Fama’s “efficient markets hypothesis” holds that investors can do just as well or better by investing in stock index funds as they can by trying to time the market and pick individual stocks. Anything they think they know about the future prospect of a company, in other words, is almost certainly already reflected in its share price.

Shiller challenges some key aspects of the efficient markets hypothesis. In a 1981 paper, for example, he demonstrated that stock prices are much more volatile than the underlying trends in the dividends they pay would suggest. He went on to show that periods when stock prices are high relative to corporate earnings tend to be followed by periods of below-par returns, and vice versa.
Hansen built on Shiller’s work in important ways by using new statistical methods to test what exactly was driving all that stock price volatility.

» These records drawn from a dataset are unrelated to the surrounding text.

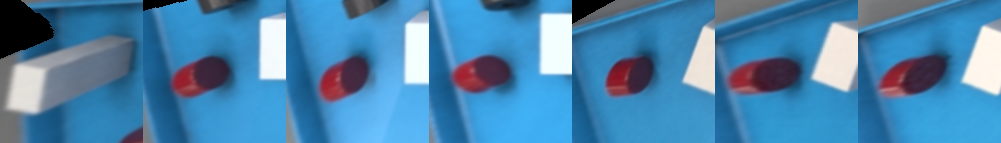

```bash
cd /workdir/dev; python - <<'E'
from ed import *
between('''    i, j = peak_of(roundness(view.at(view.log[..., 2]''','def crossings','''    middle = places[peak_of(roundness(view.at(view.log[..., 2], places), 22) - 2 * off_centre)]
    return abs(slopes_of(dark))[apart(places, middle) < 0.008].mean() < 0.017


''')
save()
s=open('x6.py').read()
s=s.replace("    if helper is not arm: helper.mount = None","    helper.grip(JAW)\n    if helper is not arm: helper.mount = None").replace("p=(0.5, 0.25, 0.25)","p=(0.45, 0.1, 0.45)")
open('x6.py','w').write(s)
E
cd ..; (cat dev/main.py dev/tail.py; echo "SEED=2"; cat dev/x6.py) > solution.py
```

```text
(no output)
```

Hansen’s work established more strongly the idea that the mispricings Shiller identified had to do with fluctuations in how much appetite for risk people had. When times are good more investors are willing to pay high prices for assets, and when times are bad, investors become more cautious. Today Shiller said the Federal Reserve’s economic stimulus and growing market speculation were creating a “bubbly” property boom.
So, it just seems like a prudent thing to load up on canned goods and cigarettes and Scotch. Better safe than sorry.